Early this week the Prime Minister announced that new policy measures to address the COVID-19 virus would be released on Wednesday. Expectations were high that he would respond with a substantial package of policy initiatives to support Canadians and the economy.

But this didn’t happen. Instead he announced a $1 billion package (.05% of GDP) of policies that was sorely inadequate. This was a trivial amount and it will do little to create confidence that the government really understands the seriousness of the health and economic situation of the country, especially since shortly after the Prime Minister’s press conference, the World Health Organization declared COVID-19 a pandemic.
Of the $1 billion, about $100 million to $600 million relates to expenses already occurred or will be before the end of the 2019-20 fiscal year.
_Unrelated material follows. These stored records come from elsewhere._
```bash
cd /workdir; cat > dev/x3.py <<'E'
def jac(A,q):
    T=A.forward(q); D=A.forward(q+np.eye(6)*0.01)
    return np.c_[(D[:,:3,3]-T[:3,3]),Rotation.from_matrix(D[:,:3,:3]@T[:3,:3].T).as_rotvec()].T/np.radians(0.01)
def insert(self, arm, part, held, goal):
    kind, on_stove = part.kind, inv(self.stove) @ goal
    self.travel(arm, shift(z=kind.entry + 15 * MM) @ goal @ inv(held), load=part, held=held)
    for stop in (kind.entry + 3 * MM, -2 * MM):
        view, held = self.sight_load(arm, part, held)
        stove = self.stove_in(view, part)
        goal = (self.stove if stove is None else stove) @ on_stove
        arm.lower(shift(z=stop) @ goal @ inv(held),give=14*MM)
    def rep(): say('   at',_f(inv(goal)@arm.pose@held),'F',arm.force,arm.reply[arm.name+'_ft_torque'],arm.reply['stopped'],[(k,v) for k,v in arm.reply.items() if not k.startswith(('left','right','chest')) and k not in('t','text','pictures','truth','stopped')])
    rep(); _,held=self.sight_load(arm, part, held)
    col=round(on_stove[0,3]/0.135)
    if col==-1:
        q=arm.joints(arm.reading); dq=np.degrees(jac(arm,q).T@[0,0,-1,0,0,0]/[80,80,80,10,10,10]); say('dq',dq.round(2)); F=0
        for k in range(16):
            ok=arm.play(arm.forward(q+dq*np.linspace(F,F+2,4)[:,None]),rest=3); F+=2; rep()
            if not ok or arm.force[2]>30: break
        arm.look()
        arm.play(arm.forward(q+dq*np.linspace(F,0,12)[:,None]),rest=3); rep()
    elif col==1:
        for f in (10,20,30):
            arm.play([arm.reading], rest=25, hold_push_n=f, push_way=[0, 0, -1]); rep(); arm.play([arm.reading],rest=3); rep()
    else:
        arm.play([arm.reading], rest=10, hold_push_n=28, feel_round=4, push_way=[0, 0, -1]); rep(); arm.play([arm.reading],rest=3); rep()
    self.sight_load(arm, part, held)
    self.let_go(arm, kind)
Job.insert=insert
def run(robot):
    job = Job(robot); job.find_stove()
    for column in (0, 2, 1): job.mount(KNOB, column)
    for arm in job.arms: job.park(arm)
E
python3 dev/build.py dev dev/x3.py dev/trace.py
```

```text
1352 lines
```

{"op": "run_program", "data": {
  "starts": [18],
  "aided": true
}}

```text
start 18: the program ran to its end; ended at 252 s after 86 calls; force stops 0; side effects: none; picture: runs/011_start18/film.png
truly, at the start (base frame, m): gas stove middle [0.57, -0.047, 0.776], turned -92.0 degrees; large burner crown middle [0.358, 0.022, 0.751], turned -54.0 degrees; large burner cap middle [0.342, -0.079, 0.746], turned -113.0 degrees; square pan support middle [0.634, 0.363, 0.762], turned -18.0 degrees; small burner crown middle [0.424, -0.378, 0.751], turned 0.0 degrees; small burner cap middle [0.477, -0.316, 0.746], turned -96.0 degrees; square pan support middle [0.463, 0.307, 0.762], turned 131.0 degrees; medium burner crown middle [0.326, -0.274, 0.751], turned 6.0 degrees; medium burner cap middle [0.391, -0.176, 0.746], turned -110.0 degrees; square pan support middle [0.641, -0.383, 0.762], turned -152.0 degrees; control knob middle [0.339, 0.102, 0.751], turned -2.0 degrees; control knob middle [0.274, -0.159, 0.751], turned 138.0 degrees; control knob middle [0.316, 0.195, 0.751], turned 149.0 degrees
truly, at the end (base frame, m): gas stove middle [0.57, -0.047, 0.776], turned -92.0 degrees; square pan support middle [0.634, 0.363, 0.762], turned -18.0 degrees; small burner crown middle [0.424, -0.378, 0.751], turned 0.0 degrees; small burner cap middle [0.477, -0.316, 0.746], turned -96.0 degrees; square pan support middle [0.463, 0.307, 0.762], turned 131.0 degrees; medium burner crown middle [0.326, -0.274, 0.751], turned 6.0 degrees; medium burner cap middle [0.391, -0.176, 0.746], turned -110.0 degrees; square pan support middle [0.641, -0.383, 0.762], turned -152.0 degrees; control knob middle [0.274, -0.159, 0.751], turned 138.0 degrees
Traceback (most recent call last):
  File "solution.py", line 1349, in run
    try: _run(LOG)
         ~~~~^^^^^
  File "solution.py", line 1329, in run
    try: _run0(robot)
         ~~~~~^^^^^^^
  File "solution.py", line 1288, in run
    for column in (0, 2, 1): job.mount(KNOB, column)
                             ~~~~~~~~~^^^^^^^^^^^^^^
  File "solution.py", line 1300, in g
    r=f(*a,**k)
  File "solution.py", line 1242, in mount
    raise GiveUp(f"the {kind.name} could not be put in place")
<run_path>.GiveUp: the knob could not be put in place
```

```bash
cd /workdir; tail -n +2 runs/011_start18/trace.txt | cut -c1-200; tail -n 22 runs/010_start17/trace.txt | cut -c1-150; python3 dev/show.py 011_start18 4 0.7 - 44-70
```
A total of $500 million is provided to provinces and territories for “critical health care system needs preparedness and mitigation efforts”. All of this could be “booked” in 2019-20 as part of year-end expenses. An additional $275 million is being provided to enhance research capacity on vaccine and antiviral development and clinical trials. The changes to employment insurance (EI) benefits for sickness and work sharing amount to $17 million. Most of the $1 billion can be booked in the 2019-20 fiscal year.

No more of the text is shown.